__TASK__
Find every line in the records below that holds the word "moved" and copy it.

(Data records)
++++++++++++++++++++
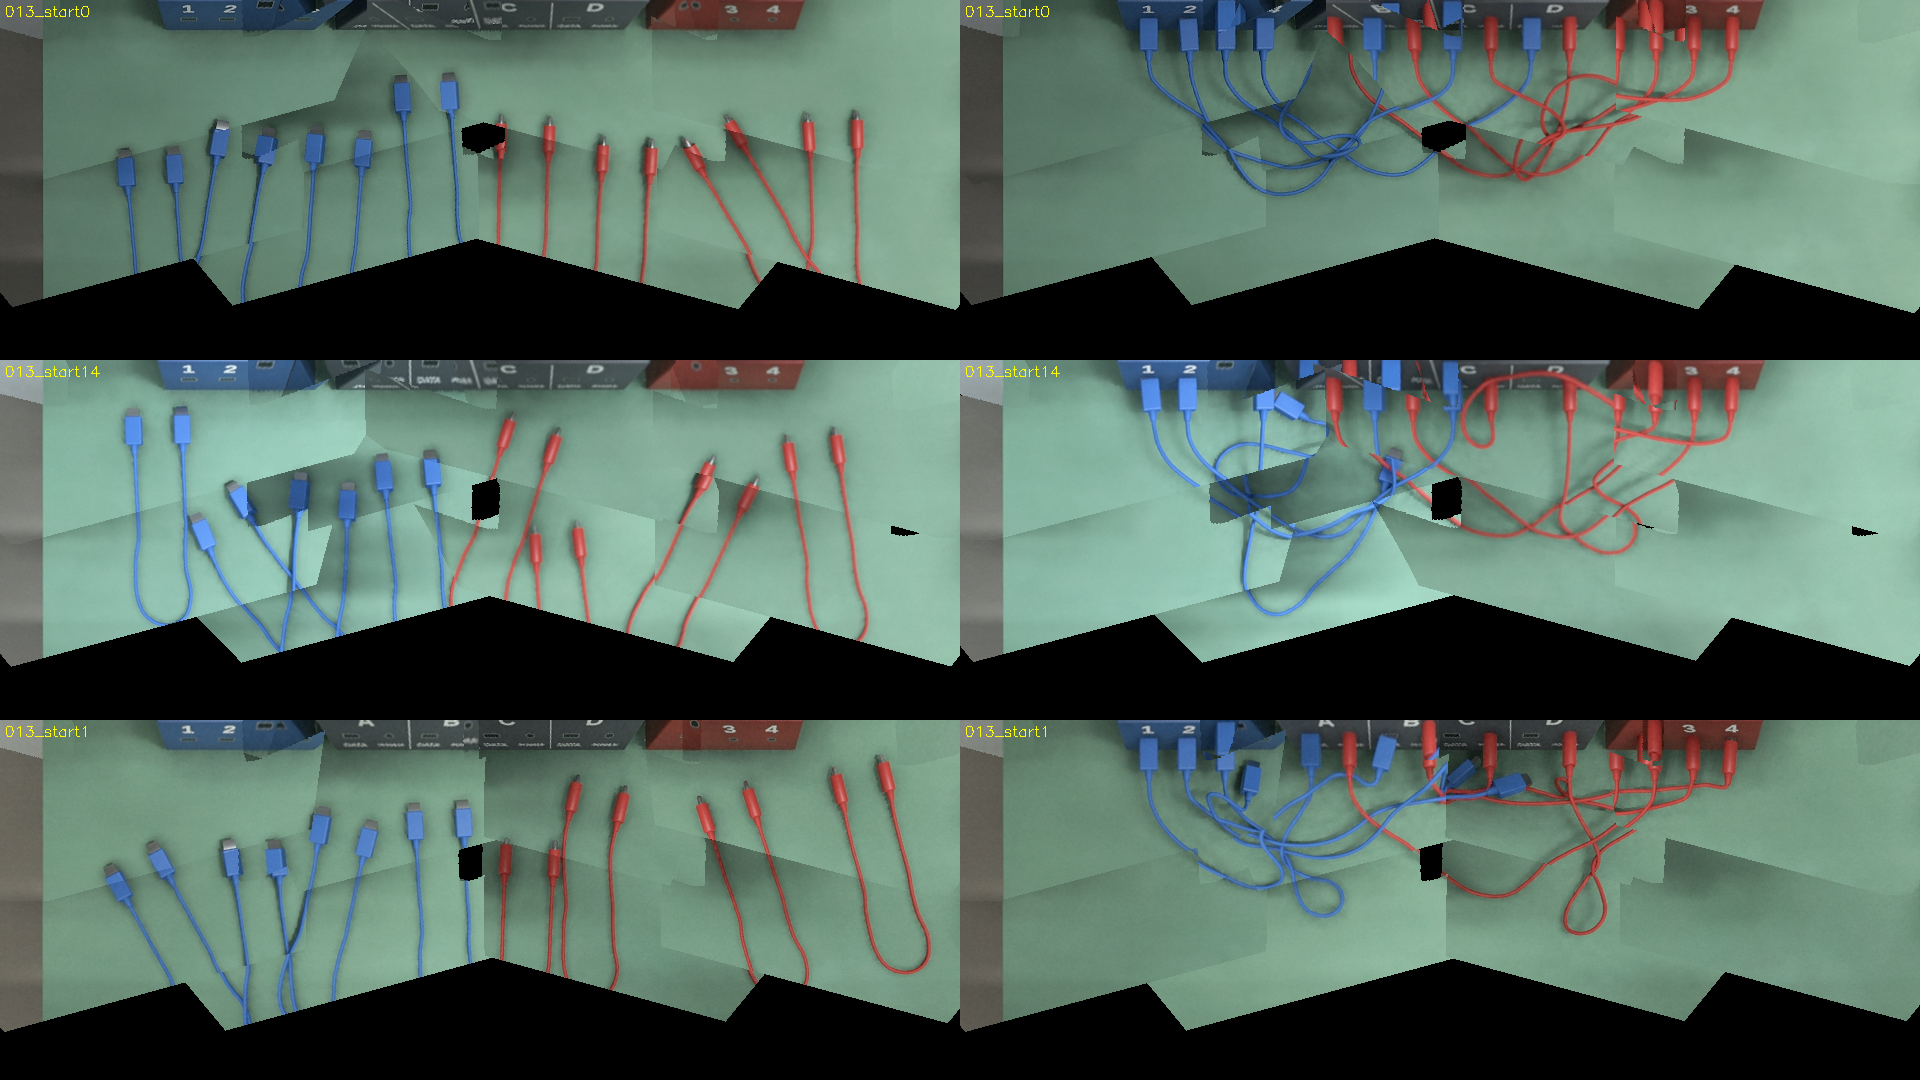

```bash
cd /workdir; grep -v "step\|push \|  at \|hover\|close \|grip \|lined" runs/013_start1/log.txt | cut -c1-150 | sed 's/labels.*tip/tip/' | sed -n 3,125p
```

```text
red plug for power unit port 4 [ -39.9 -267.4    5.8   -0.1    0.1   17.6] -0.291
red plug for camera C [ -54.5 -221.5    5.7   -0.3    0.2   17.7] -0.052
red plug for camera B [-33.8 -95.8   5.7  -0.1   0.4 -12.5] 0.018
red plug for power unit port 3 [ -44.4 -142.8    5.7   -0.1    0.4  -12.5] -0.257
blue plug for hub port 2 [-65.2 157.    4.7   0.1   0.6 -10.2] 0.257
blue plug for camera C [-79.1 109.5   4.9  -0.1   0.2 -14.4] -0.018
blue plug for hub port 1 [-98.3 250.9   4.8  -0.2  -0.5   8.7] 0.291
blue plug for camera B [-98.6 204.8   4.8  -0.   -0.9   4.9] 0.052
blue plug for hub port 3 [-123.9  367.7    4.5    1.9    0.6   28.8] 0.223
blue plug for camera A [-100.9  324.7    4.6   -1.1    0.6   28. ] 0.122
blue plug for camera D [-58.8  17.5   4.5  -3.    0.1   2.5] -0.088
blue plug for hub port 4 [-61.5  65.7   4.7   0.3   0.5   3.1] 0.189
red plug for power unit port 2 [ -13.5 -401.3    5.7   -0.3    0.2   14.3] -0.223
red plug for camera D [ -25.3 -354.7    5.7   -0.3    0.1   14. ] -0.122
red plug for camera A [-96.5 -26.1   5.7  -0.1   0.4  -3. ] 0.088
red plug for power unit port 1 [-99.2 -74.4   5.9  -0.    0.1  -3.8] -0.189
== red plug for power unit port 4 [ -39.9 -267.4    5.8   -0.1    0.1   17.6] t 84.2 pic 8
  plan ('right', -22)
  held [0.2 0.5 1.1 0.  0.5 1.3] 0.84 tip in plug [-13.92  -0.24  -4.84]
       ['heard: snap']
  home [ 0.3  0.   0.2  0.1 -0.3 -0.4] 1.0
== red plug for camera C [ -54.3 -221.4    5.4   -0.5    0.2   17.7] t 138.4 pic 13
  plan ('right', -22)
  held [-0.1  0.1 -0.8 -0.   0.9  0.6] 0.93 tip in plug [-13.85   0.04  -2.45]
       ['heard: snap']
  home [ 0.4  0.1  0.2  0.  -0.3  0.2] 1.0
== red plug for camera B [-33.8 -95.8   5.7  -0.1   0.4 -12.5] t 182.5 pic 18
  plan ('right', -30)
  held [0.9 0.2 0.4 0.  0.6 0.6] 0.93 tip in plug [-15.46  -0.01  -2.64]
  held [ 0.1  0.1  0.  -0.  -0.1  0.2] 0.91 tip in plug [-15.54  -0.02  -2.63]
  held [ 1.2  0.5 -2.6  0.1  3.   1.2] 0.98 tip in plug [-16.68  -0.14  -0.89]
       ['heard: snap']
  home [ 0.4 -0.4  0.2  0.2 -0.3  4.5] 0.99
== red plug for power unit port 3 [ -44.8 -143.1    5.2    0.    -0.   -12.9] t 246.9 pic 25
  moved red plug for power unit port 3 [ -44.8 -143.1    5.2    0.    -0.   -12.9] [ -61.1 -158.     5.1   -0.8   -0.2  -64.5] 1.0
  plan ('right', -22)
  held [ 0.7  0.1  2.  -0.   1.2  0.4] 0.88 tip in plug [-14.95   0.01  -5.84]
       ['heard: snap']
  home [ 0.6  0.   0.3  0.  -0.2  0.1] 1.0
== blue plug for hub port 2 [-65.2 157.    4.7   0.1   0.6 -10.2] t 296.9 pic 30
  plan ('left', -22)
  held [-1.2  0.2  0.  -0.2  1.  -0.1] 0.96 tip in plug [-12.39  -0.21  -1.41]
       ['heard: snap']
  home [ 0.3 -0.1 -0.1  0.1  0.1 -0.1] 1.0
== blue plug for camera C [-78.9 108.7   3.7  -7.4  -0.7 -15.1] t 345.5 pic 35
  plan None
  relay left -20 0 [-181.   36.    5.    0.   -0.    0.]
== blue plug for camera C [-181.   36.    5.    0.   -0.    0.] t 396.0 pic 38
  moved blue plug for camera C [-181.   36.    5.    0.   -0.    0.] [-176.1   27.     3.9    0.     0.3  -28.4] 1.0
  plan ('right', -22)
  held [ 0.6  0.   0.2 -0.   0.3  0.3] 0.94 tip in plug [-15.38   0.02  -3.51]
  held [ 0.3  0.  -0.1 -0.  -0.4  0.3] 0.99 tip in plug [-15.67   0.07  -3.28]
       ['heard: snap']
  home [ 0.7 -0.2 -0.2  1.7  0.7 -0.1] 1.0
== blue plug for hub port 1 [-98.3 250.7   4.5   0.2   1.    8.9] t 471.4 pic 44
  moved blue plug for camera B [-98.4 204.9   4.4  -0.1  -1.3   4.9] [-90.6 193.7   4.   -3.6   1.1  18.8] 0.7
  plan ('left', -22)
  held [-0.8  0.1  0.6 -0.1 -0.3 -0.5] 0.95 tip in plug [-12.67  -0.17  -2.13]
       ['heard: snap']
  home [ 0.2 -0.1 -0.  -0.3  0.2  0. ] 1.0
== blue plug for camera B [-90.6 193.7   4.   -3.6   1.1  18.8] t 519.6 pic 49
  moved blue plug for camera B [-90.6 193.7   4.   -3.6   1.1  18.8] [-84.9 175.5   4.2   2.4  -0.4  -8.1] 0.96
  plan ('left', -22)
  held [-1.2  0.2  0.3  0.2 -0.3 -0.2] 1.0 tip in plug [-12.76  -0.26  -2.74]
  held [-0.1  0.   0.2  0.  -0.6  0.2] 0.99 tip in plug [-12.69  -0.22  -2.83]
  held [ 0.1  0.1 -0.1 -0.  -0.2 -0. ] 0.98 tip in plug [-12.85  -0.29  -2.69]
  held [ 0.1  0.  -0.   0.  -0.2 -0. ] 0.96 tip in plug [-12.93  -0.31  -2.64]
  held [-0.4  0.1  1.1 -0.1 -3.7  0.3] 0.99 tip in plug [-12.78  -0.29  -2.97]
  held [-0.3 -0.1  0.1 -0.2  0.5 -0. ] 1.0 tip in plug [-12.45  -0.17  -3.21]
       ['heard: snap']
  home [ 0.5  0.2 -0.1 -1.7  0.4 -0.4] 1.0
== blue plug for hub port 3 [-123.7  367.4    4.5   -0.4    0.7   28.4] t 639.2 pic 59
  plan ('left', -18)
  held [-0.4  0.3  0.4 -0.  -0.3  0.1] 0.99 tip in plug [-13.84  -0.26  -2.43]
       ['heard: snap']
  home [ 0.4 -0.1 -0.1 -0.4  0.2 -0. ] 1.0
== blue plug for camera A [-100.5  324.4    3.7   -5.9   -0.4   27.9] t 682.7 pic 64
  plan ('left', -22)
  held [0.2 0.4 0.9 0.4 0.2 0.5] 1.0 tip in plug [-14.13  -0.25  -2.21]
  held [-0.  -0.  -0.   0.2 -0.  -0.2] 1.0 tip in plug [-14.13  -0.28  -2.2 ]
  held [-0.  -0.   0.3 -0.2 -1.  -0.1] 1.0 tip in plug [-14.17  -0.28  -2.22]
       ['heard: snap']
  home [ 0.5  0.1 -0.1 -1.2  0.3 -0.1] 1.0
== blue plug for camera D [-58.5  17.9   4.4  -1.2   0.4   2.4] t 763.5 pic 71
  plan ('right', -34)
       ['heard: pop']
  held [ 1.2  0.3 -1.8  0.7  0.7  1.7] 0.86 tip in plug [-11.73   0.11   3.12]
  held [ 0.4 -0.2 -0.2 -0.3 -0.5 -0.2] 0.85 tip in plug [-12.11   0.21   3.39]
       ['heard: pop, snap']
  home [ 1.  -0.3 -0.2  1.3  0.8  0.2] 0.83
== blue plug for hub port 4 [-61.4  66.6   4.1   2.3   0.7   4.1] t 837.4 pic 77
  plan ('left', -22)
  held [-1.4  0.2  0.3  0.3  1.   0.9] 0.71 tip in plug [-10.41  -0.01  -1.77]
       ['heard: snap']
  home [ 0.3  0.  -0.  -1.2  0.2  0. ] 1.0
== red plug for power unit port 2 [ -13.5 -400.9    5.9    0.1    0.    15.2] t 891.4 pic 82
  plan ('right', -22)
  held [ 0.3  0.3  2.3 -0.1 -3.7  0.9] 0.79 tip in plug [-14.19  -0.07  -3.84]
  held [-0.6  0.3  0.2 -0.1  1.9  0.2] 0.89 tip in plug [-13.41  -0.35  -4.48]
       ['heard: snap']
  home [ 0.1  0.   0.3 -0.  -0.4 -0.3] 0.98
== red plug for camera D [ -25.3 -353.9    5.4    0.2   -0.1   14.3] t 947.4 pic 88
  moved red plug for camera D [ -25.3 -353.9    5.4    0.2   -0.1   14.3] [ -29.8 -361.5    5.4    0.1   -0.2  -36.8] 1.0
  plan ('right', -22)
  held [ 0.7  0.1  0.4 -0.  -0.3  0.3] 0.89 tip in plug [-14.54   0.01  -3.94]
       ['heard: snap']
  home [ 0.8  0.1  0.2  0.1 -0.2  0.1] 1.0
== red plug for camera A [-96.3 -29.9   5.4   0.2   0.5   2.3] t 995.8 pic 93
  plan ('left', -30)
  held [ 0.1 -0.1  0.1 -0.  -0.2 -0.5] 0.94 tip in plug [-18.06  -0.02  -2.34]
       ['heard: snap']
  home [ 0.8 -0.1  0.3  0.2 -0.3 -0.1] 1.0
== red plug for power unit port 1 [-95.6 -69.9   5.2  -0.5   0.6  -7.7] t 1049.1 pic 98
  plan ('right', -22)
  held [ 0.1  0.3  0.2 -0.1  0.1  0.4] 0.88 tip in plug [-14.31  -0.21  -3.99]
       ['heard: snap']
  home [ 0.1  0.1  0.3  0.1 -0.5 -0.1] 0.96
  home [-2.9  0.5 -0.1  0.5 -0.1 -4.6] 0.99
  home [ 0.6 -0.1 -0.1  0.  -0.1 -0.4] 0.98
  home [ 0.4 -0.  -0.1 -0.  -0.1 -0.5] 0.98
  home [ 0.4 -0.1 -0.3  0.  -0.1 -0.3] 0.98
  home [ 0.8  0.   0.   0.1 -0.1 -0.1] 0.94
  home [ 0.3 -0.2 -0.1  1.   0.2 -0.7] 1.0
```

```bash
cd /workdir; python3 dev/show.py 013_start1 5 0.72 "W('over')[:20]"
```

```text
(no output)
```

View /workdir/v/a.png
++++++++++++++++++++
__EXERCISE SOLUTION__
  moved red plug for power unit port 3 [ -44.8 -143.1    5.2    0.    -0.   -12.9] [ -61.1 -158.     5.1   -0.8   -0.2  -64.5] 1.0
  moved blue plug for camera C [-181.   36.    5.    0.   -0.    0.] [-176.1   27.     3.9    0.     0.3  -28.4] 1.0
  moved blue plug for camera B [-98.4 204.9   4.4  -0.1  -1.3   4.9] [-90.6 193.7   4.   -3.6   1.1  18.8] 0.7
  moved blue plug for camera B [-90.6 193.7   4.   -3.6   1.1  18.8] [-84.9 175.5   4.2   2.4  -0.4  -8.1] 0.96
  moved red plug for camera D [ -25.3 -353.9    5.4    0.2   -0.1   14.3] [ -29.8 -361.5    5.4    0.1   -0.2  -36.8] 1.0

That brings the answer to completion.